By the Bottle: Walter Speller

Wine lovers on wine and the vinous life 

Walter Speller is one of the top experts in Italian wine. He writes for Jancis Robinson as well as managing his wine consultancy, Hunt & Speller. Reading his writing is like looking at a very calm sea after a huge storm. You know there is a lot going on there, for when the storm was raging, our boat almost sank and we were almost lost at sea. But who would know it now?

Walter is a deep current. He has learned to convey peace and calmness, but he knows things. Life isn’t neat. And his writing ferries one across depths. When I read about a wine that I think I know very well, when Walter writes about it, it’s like I’d never tasted the wine before. And he makes me want to open a bottle right away, to see what he sees, feel what he feels. He’s a fabulous influence on me in my wine life. I learned new things with this interview. That’s how it is with Walter, always learning something new. Please welcome him to our little series.
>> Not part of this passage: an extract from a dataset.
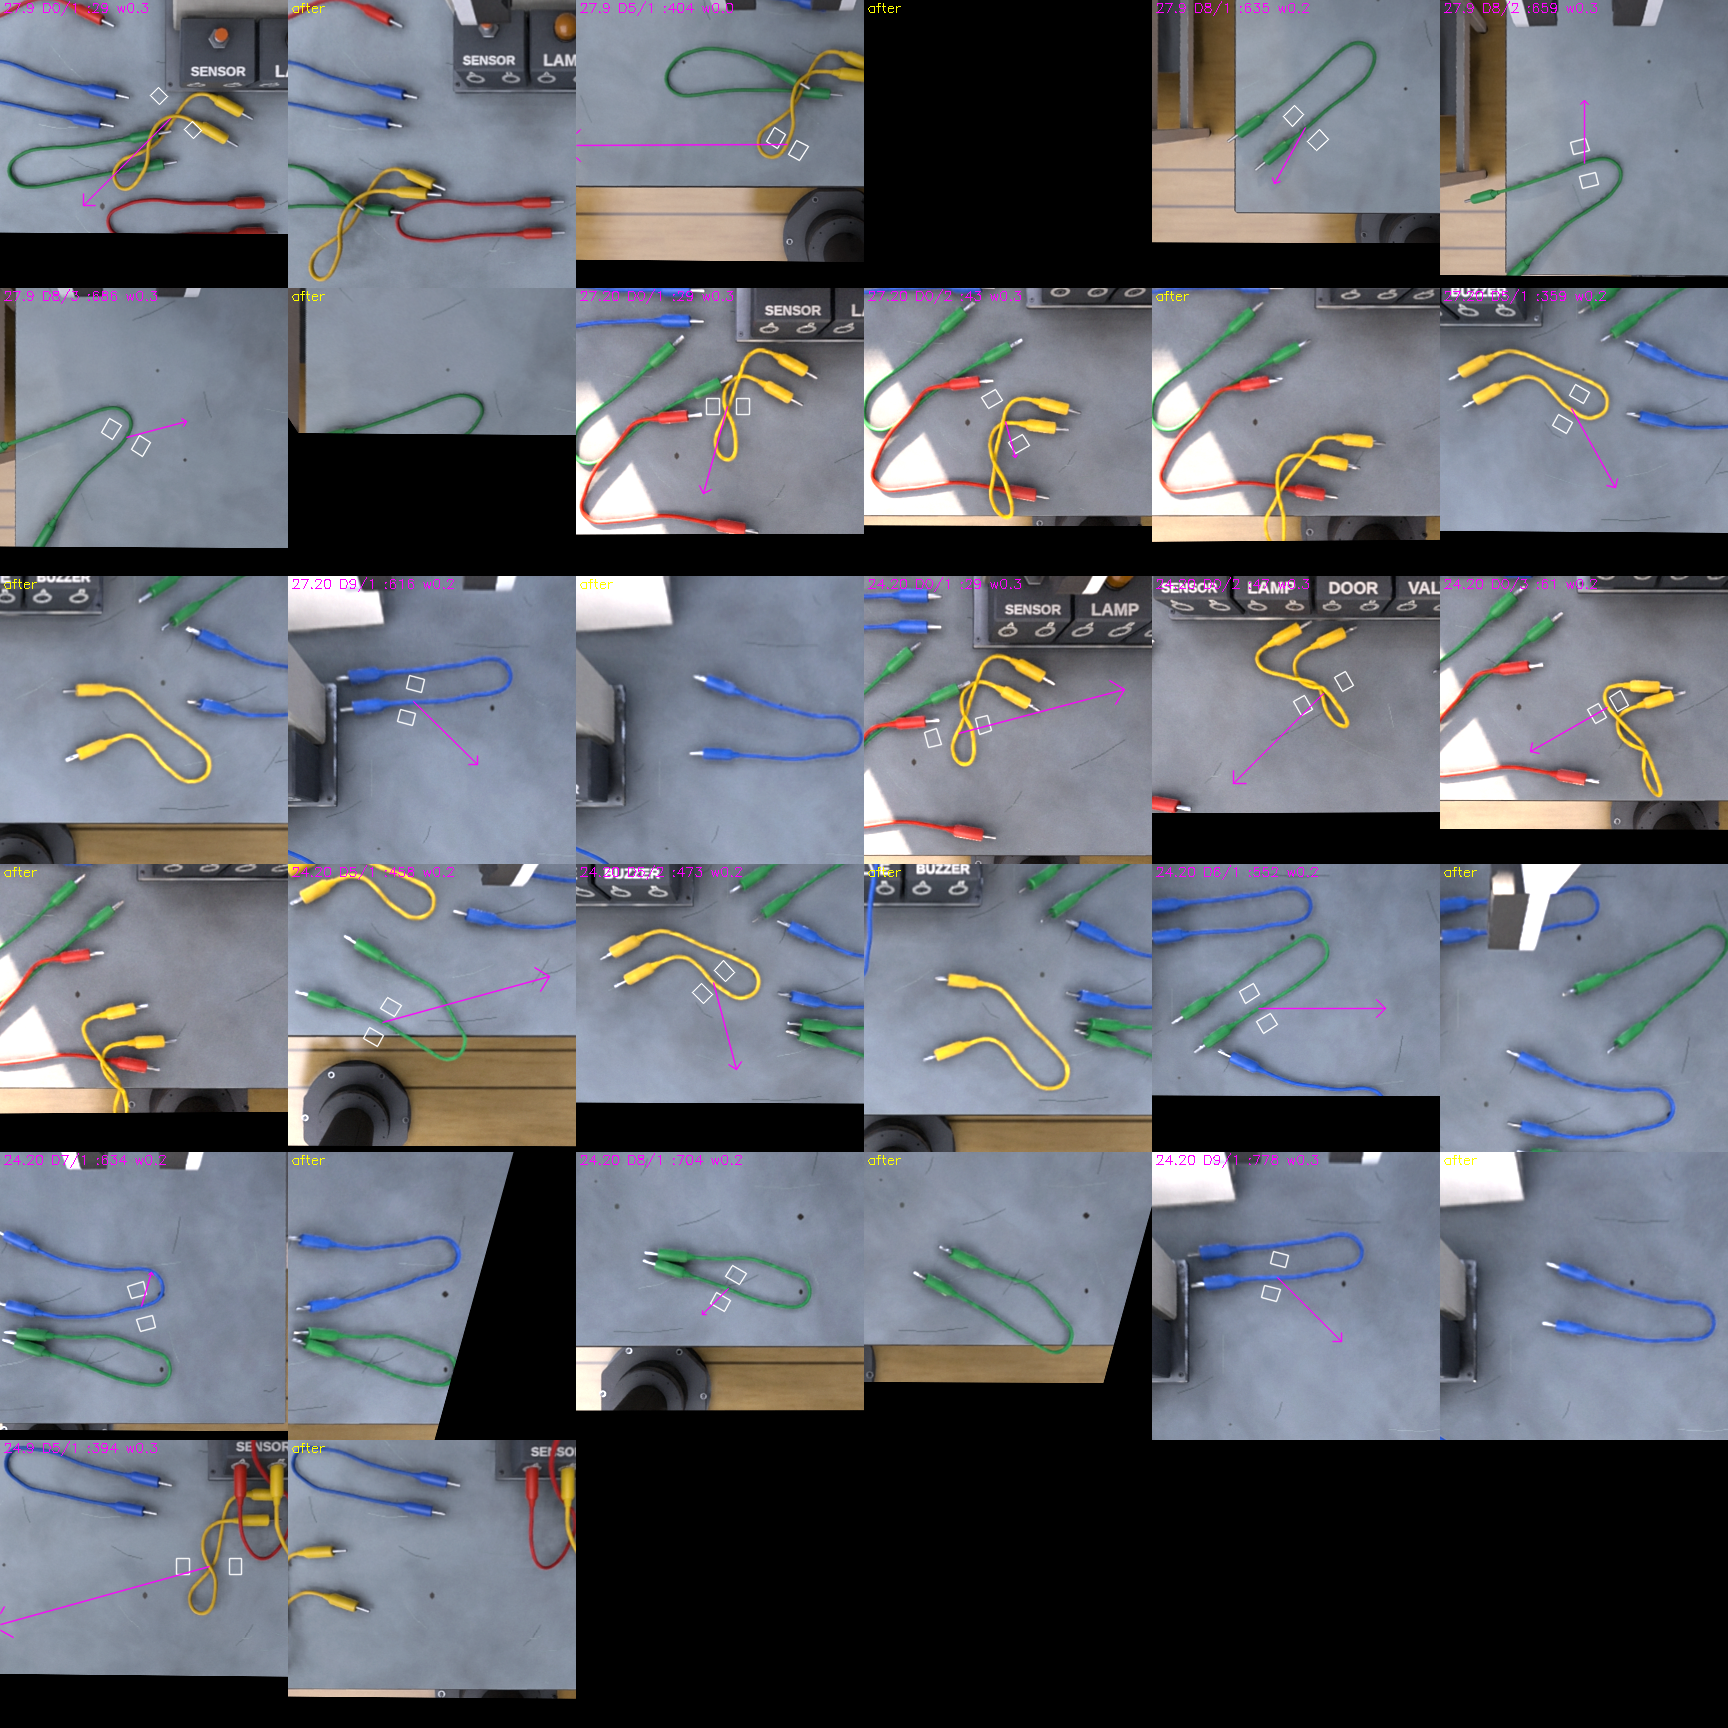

What wines do you have standing up right now?

Quite a few! Some 40 Schiavas from Alto Adige, and I cannot wait to start tasting them, but I always keep my patience and let them sit in my cellar for some time. The first time I delayed tasting a new vintage of Schiava was for a whole year, because I wanted to see if I was right thinking that the serious ones (the number is growing) don't need to be drunk within the year. It turned out I was right.

Schiava is just one of the many indigenous grape varieties looked at with great suspicion in my market, because its reputation has been tarnished by industrial production and winemaking from the 1970s on, or so. But my golden rule is: if a grape variety has been around for literally hundreds of years it cannot be bad. This is the lead in each of my investigations in order to find out when and why its reputation became tarnished. I then follow up by identifying producers who still believe in it and treat it with respect. Every time, no exceptions, these investigations reveal a drastically different picture and from that point on I am caught by missionary zealousness: I need to help save this variety!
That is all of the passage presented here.